“42% of the world’s countries have no palliative care services”
In 2006, Professor David Clark and Dr Michael Wright from the International Observatory on End of Life Care (IOELC) presented a report (pdf) that measured palliative care development in all countries of the world and classified them according to levels of palliative care development.
The IOELC 2006 report used a four-part typology:
- No known hospice-palliative care activity (Group 1 Countries)
- Capacity building activity (Group 2 Countries)
- Localised hospice-palliative care provision (Group 3 Countries)
- Countries where hospice-palliative care services were reaching a measure of integration with the mainstream healthcare system
The mapping exercise has been repeated in 2011 with some new criteria.
Within the typology, changes have been made to the criteria for level of palliative care development in groups 3 and 4 and these have been subdivided to produce two additional levels of categorisation: Groups 3a, 3b and Groups 4a, 4b.

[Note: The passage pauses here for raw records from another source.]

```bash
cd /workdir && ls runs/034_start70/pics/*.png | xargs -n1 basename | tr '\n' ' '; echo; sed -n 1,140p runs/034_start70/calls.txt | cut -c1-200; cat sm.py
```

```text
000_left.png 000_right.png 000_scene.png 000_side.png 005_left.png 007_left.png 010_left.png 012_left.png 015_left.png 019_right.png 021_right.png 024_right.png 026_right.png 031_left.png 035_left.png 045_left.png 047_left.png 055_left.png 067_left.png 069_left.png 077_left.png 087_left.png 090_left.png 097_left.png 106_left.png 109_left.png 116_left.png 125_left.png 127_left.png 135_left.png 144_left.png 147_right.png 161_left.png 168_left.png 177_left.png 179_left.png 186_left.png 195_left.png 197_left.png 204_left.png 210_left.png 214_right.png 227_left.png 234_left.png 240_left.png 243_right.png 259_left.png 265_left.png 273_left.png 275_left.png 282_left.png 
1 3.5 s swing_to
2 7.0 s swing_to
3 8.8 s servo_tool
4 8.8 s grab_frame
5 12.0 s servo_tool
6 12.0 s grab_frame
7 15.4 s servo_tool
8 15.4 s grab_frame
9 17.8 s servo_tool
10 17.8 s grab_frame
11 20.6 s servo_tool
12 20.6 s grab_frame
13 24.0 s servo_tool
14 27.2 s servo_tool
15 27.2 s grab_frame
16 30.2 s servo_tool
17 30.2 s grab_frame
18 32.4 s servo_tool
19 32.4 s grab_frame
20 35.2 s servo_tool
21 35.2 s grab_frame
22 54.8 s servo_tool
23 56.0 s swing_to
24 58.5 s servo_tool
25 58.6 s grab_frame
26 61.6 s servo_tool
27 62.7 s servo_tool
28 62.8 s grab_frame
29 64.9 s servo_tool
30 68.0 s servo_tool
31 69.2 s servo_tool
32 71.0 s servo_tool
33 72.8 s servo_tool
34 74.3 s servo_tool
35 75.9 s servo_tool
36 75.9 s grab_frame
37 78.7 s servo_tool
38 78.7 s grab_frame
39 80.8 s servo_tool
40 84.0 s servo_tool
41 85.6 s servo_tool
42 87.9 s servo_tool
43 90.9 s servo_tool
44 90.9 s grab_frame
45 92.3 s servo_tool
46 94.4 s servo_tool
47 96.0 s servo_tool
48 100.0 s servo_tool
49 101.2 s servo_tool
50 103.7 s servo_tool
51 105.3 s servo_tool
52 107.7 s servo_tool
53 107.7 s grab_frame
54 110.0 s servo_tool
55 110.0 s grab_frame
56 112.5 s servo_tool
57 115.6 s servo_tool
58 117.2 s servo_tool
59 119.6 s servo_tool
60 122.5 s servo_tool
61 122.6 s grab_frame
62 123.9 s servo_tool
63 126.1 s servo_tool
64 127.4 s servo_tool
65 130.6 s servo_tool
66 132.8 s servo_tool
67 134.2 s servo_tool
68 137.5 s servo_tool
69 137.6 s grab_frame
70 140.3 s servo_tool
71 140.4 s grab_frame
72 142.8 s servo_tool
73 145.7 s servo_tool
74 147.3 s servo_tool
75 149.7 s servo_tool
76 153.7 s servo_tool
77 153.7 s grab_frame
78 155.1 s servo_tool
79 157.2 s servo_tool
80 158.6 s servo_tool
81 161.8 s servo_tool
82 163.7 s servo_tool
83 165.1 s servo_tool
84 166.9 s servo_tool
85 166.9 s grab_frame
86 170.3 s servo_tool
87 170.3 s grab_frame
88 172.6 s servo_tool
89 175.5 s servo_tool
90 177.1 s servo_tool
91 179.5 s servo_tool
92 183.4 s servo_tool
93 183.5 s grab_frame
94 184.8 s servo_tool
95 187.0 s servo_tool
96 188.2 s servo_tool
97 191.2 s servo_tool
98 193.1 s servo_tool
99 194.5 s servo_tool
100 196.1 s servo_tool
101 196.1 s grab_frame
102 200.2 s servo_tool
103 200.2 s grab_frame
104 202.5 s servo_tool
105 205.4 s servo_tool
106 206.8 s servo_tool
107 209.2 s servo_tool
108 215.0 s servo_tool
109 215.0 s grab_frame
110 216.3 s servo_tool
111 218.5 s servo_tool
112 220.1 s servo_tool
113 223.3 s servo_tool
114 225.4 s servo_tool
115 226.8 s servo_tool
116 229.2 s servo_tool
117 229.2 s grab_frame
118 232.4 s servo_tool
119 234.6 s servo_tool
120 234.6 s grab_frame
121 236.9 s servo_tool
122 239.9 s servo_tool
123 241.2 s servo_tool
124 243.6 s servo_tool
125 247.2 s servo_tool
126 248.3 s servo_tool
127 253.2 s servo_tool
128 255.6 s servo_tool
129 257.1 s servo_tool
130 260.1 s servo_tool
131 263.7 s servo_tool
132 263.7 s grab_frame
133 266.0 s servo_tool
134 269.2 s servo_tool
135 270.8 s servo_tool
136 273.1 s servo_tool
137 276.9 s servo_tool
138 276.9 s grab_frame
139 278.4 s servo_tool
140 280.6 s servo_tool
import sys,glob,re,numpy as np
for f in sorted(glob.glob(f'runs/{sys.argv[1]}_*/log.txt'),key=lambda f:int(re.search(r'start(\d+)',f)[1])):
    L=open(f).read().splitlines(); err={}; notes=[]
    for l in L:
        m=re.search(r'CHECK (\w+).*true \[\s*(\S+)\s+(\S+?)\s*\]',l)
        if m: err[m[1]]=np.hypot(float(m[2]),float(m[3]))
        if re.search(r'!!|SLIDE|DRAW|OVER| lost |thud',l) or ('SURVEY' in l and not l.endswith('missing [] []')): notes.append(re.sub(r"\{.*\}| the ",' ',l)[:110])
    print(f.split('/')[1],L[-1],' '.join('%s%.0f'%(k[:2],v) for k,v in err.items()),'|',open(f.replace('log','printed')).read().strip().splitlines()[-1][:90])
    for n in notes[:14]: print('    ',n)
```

India has been upgraded from Group 2 to Group 3b. This shows progress from “Isolated provision” to “Generalised provision” characterised by:
- the development of palliative care activism in a number of locations with the growth of local support in those areas
- multiple sources of funding
- the availability of morphine
- a number of hospice-palliative care services from a community of providers that are independent of the healthcare system
- the provision of some training and education initiatives by the hospice organisations.
We should rejoice!
The growth is definite and more widespread, though we wish the change was more visible in terms of opioid consumption or some such indication of significant rise in the percentage of needy population accessing palliative care.